FRANCE – French news ‘shocked’ as far right dominates regional polls
Newspapers across France’s political spectrum* expressed “shock” on Monday following the victory of Marine Le Pen’s far-right National Front (FN) party in Sunday’s first round of regional elections. (*political spectrum: those who endorse policies from very liberal to very conservative)
The anti-European Union and anti-immigration FN [National Front party] scored just over 28% of the ballot, claiming a lead in six of 13 regions in mainland France.
The party was ahead of the conservative mainstream led by former president Nicolas Sarkozy (27%) and the ruling Socialists (23.5%).
No one party scored the 50% needed to secure outright victory in the first round. The second round will take place this coming Sunday.
For the first time ever, right-wing establishment newspaper Le Figaro and communist mouthpiece Humanité used exactly the same headline, which read simply: “Shock.”
“The FN has become France’s first party,” commiserated regional daily Le Journal de Haute-Marne. “It is a protest vote against the (socialist) establishment, but also against an ineffective, irrelevant (conservative) opposition.”
The French electoral system has always tended to keep the far right from power, with voters rallying against the National Front in second rounds.
But the prognosis (prediction) for next Sunday’s second round is less clear.
Catholic newspaper La Croix blasted those who failed to vote (just under half the electorate): “All voters should ask themselves: ‘Is this an acceptable situation?’ Whatever the answer to that question is, go out and vote (in the second round).”
Eastern daily newspaper Republicain Lorrain also challenged its readers to get engaged in the second round: “The FN [political party] has won the first round, but has it secured next Sunday’s vote? Nothing is certain.”
The FN’s repeated linking of immigration with terrorism has also helped it climb in the polls since the gun and suicide bombing assaults in Paris on November 13.

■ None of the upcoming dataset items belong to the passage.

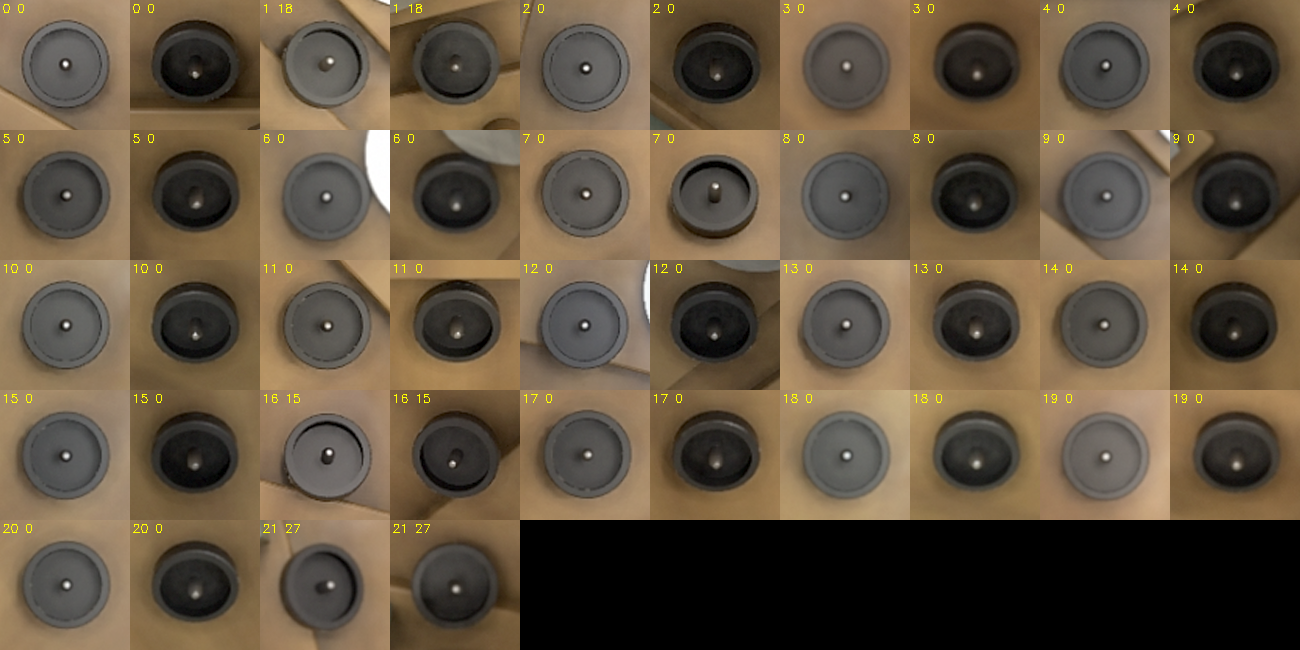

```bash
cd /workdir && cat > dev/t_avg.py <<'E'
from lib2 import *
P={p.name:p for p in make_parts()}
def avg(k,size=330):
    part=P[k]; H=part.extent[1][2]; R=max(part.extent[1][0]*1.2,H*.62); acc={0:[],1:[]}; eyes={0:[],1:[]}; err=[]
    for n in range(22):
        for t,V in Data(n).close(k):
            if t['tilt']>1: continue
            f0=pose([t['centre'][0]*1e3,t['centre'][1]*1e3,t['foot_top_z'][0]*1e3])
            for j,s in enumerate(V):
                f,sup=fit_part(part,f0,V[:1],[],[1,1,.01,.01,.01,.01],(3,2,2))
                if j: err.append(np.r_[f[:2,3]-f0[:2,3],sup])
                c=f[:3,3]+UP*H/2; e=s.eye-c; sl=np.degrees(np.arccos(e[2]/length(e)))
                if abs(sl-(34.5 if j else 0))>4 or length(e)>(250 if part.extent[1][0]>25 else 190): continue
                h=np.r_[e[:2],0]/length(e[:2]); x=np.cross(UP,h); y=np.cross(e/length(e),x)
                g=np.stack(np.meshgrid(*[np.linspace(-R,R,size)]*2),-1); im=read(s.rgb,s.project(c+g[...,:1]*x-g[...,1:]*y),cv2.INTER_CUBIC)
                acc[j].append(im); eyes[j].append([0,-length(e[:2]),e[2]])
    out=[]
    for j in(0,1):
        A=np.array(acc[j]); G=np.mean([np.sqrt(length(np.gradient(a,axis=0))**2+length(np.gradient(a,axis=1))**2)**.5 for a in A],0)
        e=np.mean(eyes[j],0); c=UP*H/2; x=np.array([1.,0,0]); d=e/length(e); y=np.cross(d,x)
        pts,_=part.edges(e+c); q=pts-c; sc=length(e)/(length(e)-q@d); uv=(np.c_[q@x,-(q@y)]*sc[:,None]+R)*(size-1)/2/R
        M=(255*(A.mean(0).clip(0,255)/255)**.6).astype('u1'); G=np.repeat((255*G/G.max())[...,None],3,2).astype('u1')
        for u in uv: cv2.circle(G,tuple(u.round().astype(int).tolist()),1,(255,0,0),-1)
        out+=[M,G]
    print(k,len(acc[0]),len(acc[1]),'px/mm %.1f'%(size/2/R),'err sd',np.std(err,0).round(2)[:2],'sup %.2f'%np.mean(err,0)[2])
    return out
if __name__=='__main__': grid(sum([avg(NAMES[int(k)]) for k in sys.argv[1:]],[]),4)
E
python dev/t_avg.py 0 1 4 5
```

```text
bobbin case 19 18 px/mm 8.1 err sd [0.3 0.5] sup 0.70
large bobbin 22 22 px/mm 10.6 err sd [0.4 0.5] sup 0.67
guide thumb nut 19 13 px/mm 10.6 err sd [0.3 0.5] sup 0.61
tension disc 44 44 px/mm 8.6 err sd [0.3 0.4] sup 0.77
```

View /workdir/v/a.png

When it emerged that at least two of the attackers had entered Europe posing as Syrian refugees, the FN, which has been working to get rid of its image as a racist and openly anti-Semitic party, aggressively pushed a message of “we told you so.”
VENEZUELA – Opposition thrashes ‘Chavismo’ socialists in landslide win
Venezuela’s opposition trounced the ruling Socialists on Sunday to win the legislature for the first time in 16 years and gain a long-sought platform to challenge President Nicolas Maduro’s rule of the OPEC nation. [OPEC – Organization of the Petroleum Exporting Countries]
The opposition Democratic Unity coalition won 99 seats to the Socialists’ 46 in the 167-national National Assembly, the election board said, with some districts still to be counted.
Fireworks were set off in celebration in pro-opposition districts of Caracas when the results were announced, while government supporters dismantled planned victory parties.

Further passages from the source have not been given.